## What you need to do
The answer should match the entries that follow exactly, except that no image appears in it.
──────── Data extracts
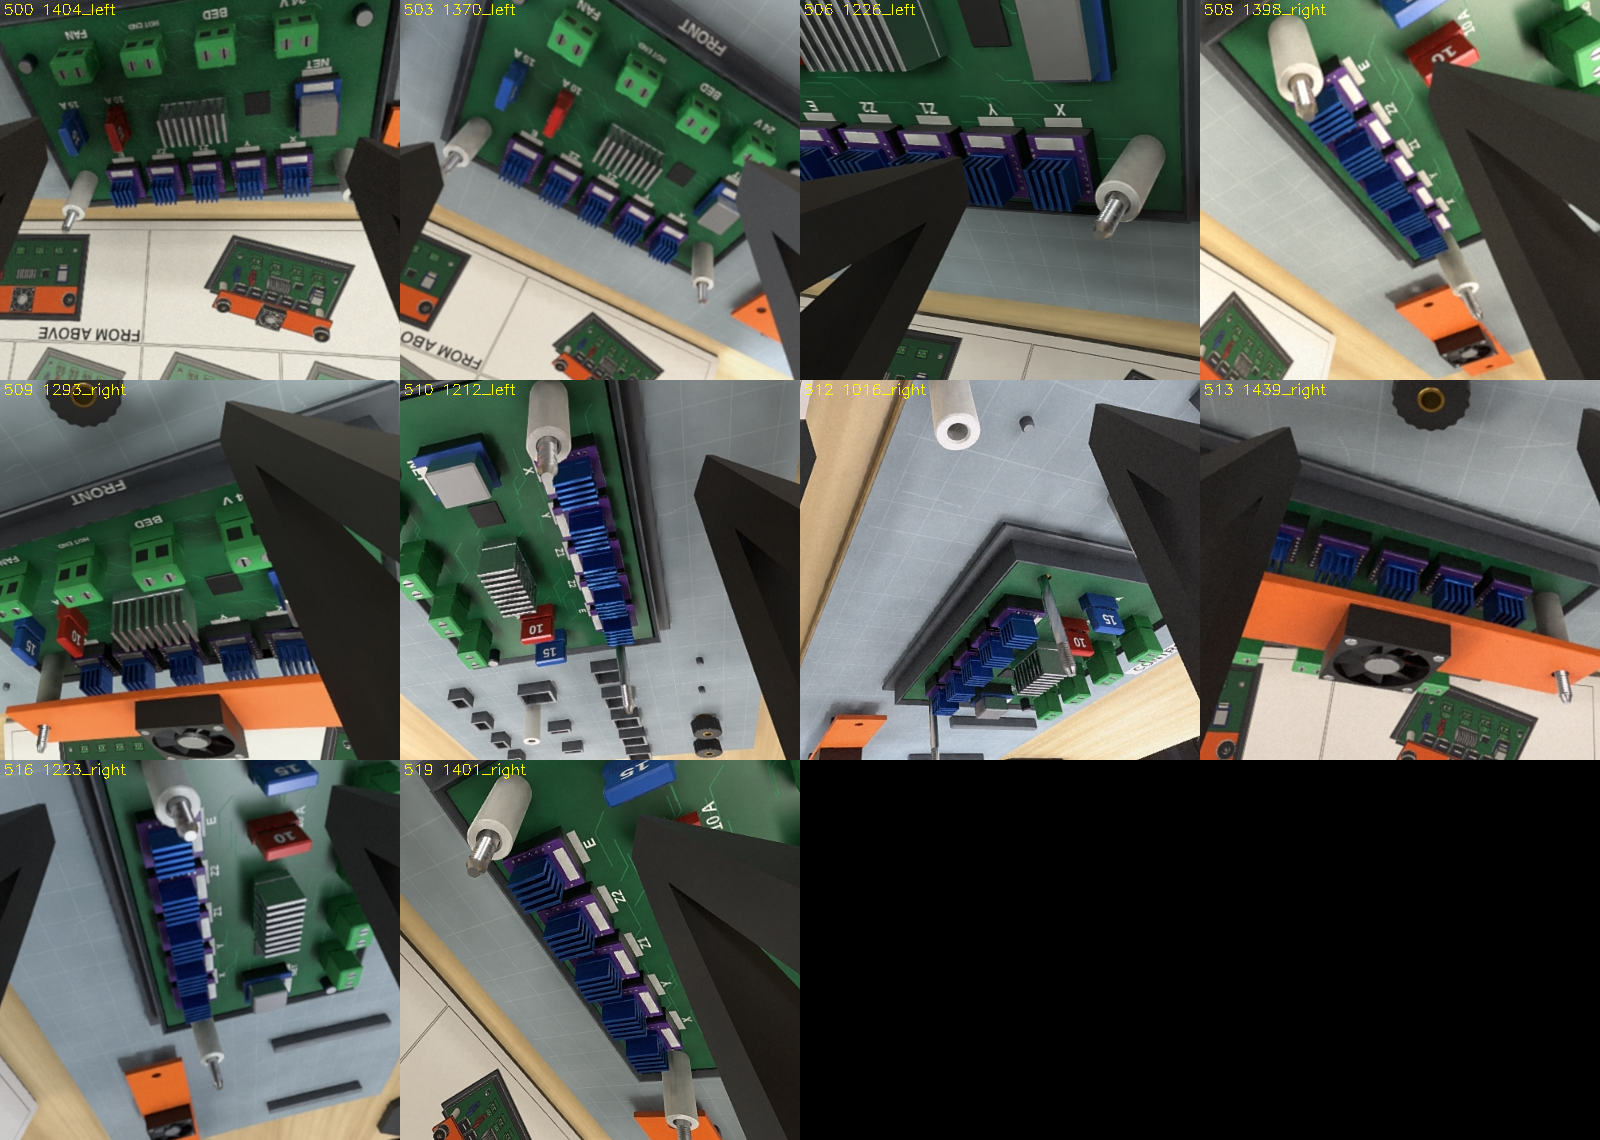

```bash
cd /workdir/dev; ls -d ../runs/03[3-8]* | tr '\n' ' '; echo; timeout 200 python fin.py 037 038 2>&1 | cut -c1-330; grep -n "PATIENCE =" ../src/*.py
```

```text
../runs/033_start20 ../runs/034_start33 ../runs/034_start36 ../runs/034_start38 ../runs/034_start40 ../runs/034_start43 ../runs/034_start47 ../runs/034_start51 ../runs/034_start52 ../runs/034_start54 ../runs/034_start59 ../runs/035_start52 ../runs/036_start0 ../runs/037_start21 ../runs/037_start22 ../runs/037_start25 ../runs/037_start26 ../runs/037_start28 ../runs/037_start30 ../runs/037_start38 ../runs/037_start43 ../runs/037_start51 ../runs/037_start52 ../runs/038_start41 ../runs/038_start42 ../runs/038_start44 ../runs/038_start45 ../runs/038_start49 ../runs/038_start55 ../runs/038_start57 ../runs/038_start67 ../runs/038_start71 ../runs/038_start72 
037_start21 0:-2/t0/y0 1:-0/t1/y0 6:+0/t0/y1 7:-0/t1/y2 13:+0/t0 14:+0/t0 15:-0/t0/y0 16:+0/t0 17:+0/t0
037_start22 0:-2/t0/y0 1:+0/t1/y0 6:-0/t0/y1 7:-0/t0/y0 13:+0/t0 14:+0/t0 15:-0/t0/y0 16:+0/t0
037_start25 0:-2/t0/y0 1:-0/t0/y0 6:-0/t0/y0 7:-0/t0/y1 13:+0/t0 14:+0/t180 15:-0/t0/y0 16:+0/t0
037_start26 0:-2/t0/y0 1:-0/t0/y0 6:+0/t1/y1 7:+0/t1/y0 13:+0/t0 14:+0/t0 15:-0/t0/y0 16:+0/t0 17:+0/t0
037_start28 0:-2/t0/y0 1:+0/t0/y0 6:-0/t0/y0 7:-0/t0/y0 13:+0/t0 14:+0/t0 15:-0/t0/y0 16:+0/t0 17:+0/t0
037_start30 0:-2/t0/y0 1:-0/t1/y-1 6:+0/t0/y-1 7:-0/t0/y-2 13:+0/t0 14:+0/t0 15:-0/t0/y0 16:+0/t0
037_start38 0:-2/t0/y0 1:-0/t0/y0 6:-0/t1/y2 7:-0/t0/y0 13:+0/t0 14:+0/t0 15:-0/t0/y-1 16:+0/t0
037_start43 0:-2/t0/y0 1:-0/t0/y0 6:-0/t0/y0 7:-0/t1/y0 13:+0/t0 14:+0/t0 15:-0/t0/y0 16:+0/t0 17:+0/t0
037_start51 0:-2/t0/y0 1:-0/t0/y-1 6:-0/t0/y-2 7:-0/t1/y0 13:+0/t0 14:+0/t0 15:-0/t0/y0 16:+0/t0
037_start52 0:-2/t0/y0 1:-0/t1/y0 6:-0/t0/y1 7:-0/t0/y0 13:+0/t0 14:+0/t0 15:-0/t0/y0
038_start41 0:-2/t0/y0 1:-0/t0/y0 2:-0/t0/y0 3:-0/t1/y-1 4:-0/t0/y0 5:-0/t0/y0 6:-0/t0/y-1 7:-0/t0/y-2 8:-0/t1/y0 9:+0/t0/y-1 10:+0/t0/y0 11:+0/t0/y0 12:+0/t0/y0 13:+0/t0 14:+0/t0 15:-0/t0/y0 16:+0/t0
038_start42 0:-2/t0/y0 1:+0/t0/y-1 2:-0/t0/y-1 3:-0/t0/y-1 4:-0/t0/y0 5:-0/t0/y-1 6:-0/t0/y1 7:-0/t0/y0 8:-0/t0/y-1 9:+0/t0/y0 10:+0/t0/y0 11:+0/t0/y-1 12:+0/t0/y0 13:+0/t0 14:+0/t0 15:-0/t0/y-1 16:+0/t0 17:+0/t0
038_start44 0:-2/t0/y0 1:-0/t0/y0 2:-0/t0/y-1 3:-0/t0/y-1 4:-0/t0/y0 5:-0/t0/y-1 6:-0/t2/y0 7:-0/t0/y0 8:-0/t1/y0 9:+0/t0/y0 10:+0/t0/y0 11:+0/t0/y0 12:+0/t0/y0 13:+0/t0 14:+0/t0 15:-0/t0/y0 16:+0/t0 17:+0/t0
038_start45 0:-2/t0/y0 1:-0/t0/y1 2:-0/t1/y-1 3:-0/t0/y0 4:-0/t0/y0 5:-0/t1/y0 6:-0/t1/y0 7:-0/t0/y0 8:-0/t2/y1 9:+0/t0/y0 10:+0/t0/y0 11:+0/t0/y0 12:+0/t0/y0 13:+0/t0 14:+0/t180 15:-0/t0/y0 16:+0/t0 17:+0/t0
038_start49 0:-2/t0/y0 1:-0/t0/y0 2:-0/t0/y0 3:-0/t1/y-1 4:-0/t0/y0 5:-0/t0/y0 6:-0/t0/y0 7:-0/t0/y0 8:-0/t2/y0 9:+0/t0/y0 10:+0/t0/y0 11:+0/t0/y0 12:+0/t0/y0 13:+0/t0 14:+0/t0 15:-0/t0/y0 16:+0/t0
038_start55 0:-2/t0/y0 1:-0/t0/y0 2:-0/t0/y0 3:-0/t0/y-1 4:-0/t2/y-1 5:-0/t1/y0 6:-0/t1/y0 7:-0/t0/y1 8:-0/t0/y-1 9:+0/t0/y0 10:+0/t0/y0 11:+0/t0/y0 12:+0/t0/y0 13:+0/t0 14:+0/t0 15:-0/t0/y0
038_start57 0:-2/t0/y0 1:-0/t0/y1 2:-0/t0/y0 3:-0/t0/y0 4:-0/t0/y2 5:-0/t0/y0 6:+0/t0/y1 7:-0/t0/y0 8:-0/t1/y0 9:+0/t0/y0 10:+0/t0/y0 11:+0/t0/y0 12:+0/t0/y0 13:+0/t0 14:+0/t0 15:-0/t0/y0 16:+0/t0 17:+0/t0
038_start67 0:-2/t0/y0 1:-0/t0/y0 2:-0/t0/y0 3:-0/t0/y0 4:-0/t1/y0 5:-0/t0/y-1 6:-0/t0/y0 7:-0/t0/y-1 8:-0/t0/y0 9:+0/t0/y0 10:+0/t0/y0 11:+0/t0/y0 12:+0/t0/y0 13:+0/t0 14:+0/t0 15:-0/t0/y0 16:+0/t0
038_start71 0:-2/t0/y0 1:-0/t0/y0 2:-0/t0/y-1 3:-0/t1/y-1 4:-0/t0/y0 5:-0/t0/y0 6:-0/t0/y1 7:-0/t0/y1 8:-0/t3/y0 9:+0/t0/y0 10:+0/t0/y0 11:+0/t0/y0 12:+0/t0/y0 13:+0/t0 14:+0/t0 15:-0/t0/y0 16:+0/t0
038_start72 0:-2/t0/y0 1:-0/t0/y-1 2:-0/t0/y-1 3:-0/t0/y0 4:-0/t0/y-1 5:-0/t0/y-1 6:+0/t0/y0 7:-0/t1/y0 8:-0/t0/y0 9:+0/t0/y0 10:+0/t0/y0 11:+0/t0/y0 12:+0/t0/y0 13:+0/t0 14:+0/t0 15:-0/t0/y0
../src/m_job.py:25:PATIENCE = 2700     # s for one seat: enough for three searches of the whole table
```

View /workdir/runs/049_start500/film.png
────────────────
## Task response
```bash
cd /workdir/dev; ls -d ../runs/03[3-8]* | tr '\n' ' '; echo; timeout 200 python fin.py 037 038 2>&1 | cut -c1-330; grep -n "PATIENCE =" ../src/*.py
```

```text
../runs/033_start20 ../runs/034_start33 ../runs/034_start36 ../runs/034_start38 ../runs/034_start40 ../runs/034_start43 ../runs/034_start47 ../runs/034_start51 ../runs/034_start52 ../runs/034_start54 ../runs/034_start59 ../runs/035_start52 ../runs/036_start0 ../runs/037_start21 ../runs/037_start22 ../runs/037_start25 ../runs/037_start26 ../runs/037_start28 ../runs/037_start30 ../runs/037_start38 ../runs/037_start43 ../runs/037_start51 ../runs/037_start52 ../runs/038_start41 ../runs/038_start42 ../runs/038_start44 ../runs/038_start45 ../runs/038_start49 ../runs/038_start55 ../runs/038_start57 ../runs/038_start67 ../runs/038_start71 ../runs/038_start72 
037_start21 0:-2/t0/y0 1:-0/t1/y0 6:+0/t0/y1 7:-0/t1/y2 13:+0/t0 14:+0/t0 15:-0/t0/y0 16:+0/t0 17:+0/t0
037_start22 0:-2/t0/y0 1:+0/t1/y0 6:-0/t0/y1 7:-0/t0/y0 13:+0/t0 14:+0/t0 15:-0/t0/y0 16:+0/t0
037_start25 0:-2/t0/y0 1:-0/t0/y0 6:-0/t0/y0 7:-0/t0/y1 13:+0/t0 14:+0/t180 15:-0/t0/y0 16:+0/t0
037_start26 0:-2/t0/y0 1:-0/t0/y0 6:+0/t1/y1 7:+0/t1/y0 13:+0/t0 14:+0/t0 15:-0/t0/y0 16:+0/t0 17:+0/t0
037_start28 0:-2/t0/y0 1:+0/t0/y0 6:-0/t0/y0 7:-0/t0/y0 13:+0/t0 14:+0/t0 15:-0/t0/y0 16:+0/t0 17:+0/t0
037_start30 0:-2/t0/y0 1:-0/t1/y-1 6:+0/t0/y-1 7:-0/t0/y-2 13:+0/t0 14:+0/t0 15:-0/t0/y0 16:+0/t0
037_start38 0:-2/t0/y0 1:-0/t0/y0 6:-0/t1/y2 7:-0/t0/y0 13:+0/t0 14:+0/t0 15:-0/t0/y-1 16:+0/t0
037_start43 0:-2/t0/y0 1:-0/t0/y0 6:-0/t0/y0 7:-0/t1/y0 13:+0/t0 14:+0/t0 15:-0/t0/y0 16:+0/t0 17:+0/t0
037_start51 0:-2/t0/y0 1:-0/t0/y-1 6:-0/t0/y-2 7:-0/t1/y0 13:+0/t0 14:+0/t0 15:-0/t0/y0 16:+0/t0
037_start52 0:-2/t0/y0 1:-0/t1/y0 6:-0/t0/y1 7:-0/t0/y0 13:+0/t0 14:+0/t0 15:-0/t0/y0
038_start41 0:-2/t0/y0 1:-0/t0/y0 2:-0/t0/y0 3:-0/t1/y-1 4:-0/t0/y0 5:-0/t0/y0 6:-0/t0/y-1 7:-0/t0/y-2 8:-0/t1/y0 9:+0/t0/y-1 10:+0/t0/y0 11:+0/t0/y0 12:+0/t0/y0 13:+0/t0 14:+0/t0 15:-0/t0/y0 16:+0/t0
038_start42 0:-2/t0/y0 1:+0/t0/y-1 2:-0/t0/y-1 3:-0/t0/y-1 4:-0/t0/y0 5:-0/t0/y-1 6:-0/t0/y1 7:-0/t0/y0 8:-0/t0/y-1 9:+0/t0/y0 10:+0/t0/y0 11:+0/t0/y-1 12:+0/t0/y0 13:+0/t0 14:+0/t0 15:-0/t0/y-1 16:+0/t0 17:+0/t0
038_start44 0:-2/t0/y0 1:-0/t0/y0 2:-0/t0/y-1 3:-0/t0/y-1 4:-0/t0/y0 5:-0/t0/y-1 6:-0/t2/y0 7:-0/t0/y0 8:-0/t1/y0 9:+0/t0/y0 10:+0/t0/y0 11:+0/t0/y0 12:+0/t0/y0 13:+0/t0 14:+0/t0 15:-0/t0/y0 16:+0/t0 17:+0/t0
038_start45 0:-2/t0/y0 1:-0/t0/y1 2:-0/t1/y-1 3:-0/t0/y0 4:-0/t0/y0 5:-0/t1/y0 6:-0/t1/y0 7:-0/t0/y0 8:-0/t2/y1 9:+0/t0/y0 10:+0/t0/y0 11:+0/t0/y0 12:+0/t0/y0 13:+0/t0 14:+0/t180 15:-0/t0/y0 16:+0/t0 17:+0/t0
038_start49 0:-2/t0/y0 1:-0/t0/y0 2:-0/t0/y0 3:-0/t1/y-1 4:-0/t0/y0 5:-0/t0/y0 6:-0/t0/y0 7:-0/t0/y0 8:-0/t2/y0 9:+0/t0/y0 10:+0/t0/y0 11:+0/t0/y0 12:+0/t0/y0 13:+0/t0 14:+0/t0 15:-0/t0/y0 16:+0/t0
038_start55 0:-2/t0/y0 1:-0/t0/y0 2:-0/t0/y0 3:-0/t0/y-1 4:-0/t2/y-1 5:-0/t1/y0 6:-0/t1/y0 7:-0/t0/y1 8:-0/t0/y-1 9:+0/t0/y0 10:+0/t0/y0 11:+0/t0/y0 12:+0/t0/y0 13:+0/t0 14:+0/t0 15:-0/t0/y0
038_start57 0:-2/t0/y0 1:-0/t0/y1 2:-0/t0/y0 3:-0/t0/y0 4:-0/t0/y2 5:-0/t0/y0 6:+0/t0/y1 7:-0/t0/y0 8:-0/t1/y0 9:+0/t0/y0 10:+0/t0/y0 11:+0/t0/y0 12:+0/t0/y0 13:+0/t0 14:+0/t0 15:-0/t0/y0 16:+0/t0 17:+0/t0
038_start67 0:-2/t0/y0 1:-0/t0/y0 2:-0/t0/y0 3:-0/t0/y0 4:-0/t1/y0 5:-0/t0/y-1 6:-0/t0/y0 7:-0/t0/y-1 8:-0/t0/y0 9:+0/t0/y0 10:+0/t0/y0 11:+0/t0/y0 12:+0/t0/y0 13:+0/t0 14:+0/t0 15:-0/t0/y0 16:+0/t0
038_start71 0:-2/t0/y0 1:-0/t0/y0 2:-0/t0/y-1 3:-0/t1/y-1 4:-0/t0/y0 5:-0/t0/y0 6:-0/t0/y1 7:-0/t0/y1 8:-0/t3/y0 9:+0/t0/y0 10:+0/t0/y0 11:+0/t0/y0 12:+0/t0/y0 13:+0/t0 14:+0/t0 15:-0/t0/y0 16:+0/t0
038_start72 0:-2/t0/y0 1:-0/t0/y-1 2:-0/t0/y-1 3:-0/t0/y0 4:-0/t0/y-1 5:-0/t0/y-1 6:+0/t0/y0 7:-0/t1/y0 8:-0/t0/y0 9:+0/t0/y0 10:+0/t0/y0 11:+0/t0/y0 12:+0/t0/y0 13:+0/t0 14:+0/t0 15:-0/t0/y0
../src/m_job.py:25:PATIENCE = 2700     # s for one seat: enough for three searches of the whole table
```

View /workdir/runs/049_start500/film.png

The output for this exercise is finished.